After Cait also checked the time on her phone, Hayes didn’t hesitate. He was all for anything that stopped Sunshine, even if it was a long shot with a side dish of if it works. He fired off a quick text to Em to let her know that he was leaving, and he headed out with Cait and Leyton.
“Marty’s at the café at Rustler’s Ridge,” Leyton explained as they got into the cruiser. Leyton and Cait in the front and Hayes in the back. “He got Sunshine to agree to meet him there in about fifteen minutes. So, she’ll see Marty before she’s scheduled to meet with me.”
Rustler’s Ridge was a guest ranch just outside of Lone Star Ridge. Definitely not a five-star kind of place that his mother would usually haunt. But if Marty had asked her to go, she would have.

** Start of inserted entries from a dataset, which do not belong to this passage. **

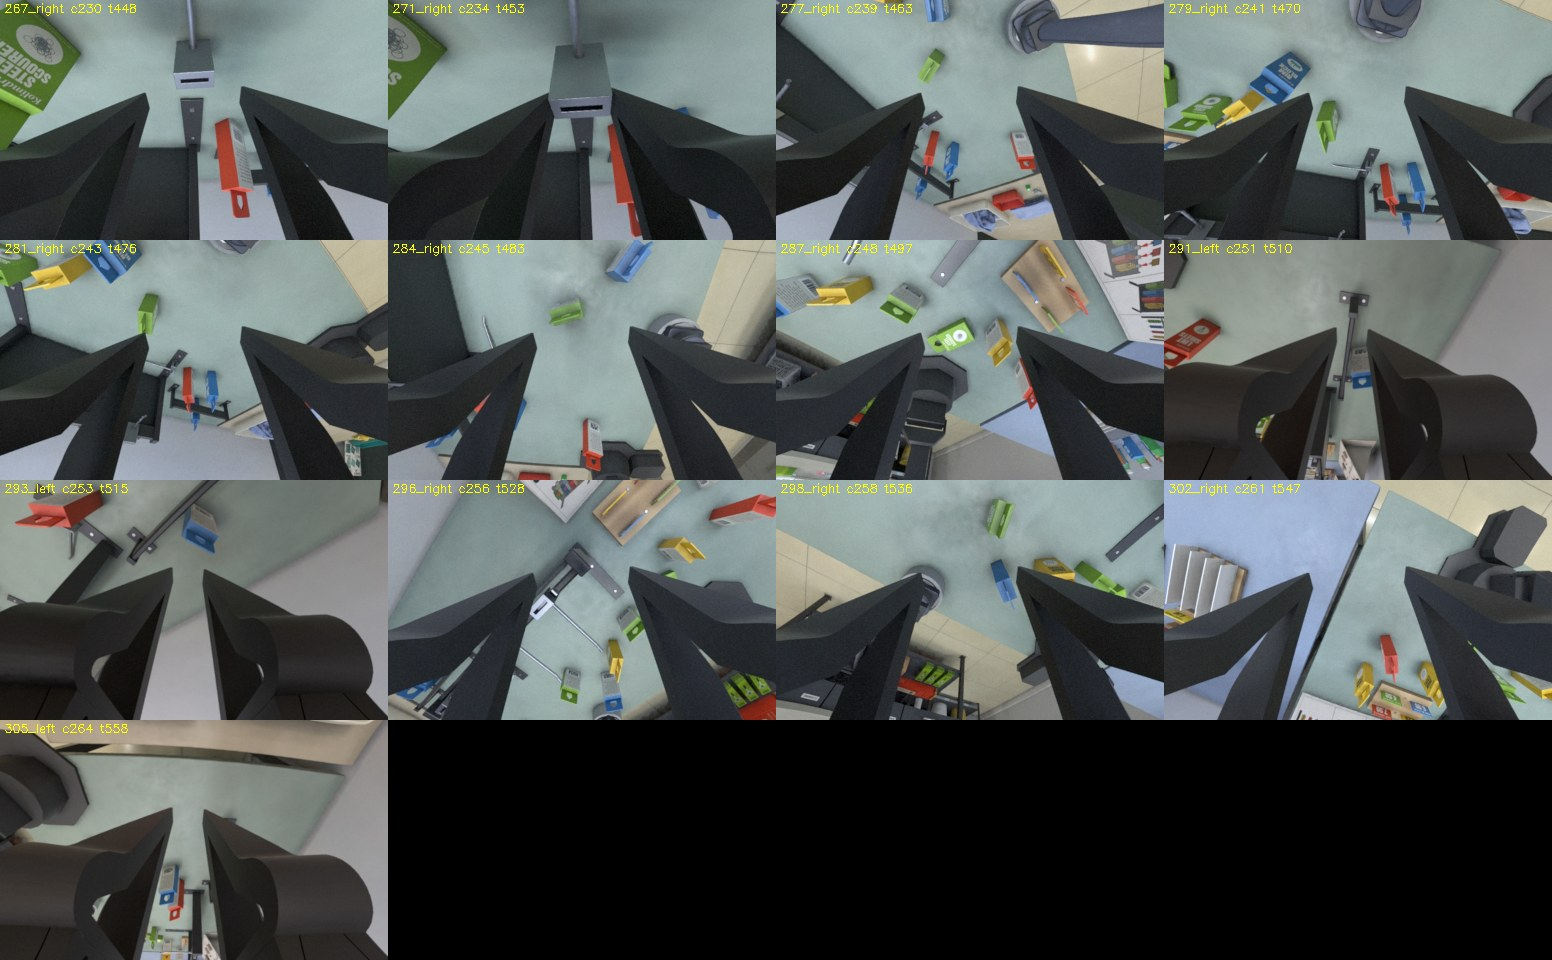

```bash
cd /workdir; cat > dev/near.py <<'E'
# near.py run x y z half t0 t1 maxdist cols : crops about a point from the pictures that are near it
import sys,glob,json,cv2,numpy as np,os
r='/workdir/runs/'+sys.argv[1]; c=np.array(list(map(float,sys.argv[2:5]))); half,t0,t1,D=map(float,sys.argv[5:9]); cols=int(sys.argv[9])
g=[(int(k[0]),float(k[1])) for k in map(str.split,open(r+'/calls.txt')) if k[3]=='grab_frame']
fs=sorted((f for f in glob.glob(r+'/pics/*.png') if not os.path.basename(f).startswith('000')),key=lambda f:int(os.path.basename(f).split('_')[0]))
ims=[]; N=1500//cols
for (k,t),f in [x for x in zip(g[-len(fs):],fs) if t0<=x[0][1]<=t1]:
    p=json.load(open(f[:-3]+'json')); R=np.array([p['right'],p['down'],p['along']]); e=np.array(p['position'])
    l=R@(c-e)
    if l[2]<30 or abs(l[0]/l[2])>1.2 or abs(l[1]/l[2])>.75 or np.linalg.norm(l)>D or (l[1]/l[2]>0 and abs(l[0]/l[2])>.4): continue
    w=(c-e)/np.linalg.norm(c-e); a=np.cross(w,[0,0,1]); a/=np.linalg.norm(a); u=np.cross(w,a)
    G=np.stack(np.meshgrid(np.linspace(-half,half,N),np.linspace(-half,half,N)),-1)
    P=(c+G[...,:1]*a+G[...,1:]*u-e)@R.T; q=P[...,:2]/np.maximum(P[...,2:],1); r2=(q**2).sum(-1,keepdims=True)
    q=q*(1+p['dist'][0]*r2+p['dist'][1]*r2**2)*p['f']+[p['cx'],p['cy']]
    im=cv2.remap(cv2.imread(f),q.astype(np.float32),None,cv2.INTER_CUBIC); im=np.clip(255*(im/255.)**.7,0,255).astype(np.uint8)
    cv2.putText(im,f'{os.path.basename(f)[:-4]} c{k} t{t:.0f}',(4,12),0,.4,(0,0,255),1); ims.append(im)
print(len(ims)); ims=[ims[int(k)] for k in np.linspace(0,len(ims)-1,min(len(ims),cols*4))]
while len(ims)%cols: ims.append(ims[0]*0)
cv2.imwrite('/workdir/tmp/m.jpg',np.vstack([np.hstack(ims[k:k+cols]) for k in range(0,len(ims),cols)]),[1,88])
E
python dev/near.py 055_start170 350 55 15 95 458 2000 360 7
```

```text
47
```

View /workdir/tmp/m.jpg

Hayes wasn’t positive, but he believed the pair had landed in bed at least once. Then again, Hayes could say that about most women his mother’s age who’d lived in or around the area. However, that was not why Sunshine would have agreed to meet him. Marty still had cachet in the entertainment business, and Sunshine would see this as an opportunity to use that cachet to get something for herself. Plus, she might believe Marty could get her into the weddings since he was, after all, the father of the grooms.
“Marty has a cameraman and reporter from San Antonio with him,” Cait went on as Leyton drove to Rustler’s Ridge. “He told Sunshine that he’s being interviewed for one of the big gossip shows about the weddings, and that there’ll be some money in it for her if she participates in the interview. She jumped at the chance.”
“Of course she did,” Hayes grumbled. Anything that would put her in the limelight. “But I still don’t see how that could lead to an arrest.”
Cait looked back at him before she answered. “Marty will get Sunshine to sign a consent to being recorded, and the reporter will ask some general questions about the weddings. He’ll keep it short as Marty has instructed him to do. When they’re finished, the cameraman will pretend to turn off the camera and will set it down near Marty and Sunshine. The reporter and cameraman will excuse themselves to get something out of their van. Marty will then try to get Sunshine to admit to extortion. Not skirt around it but full out admit it.”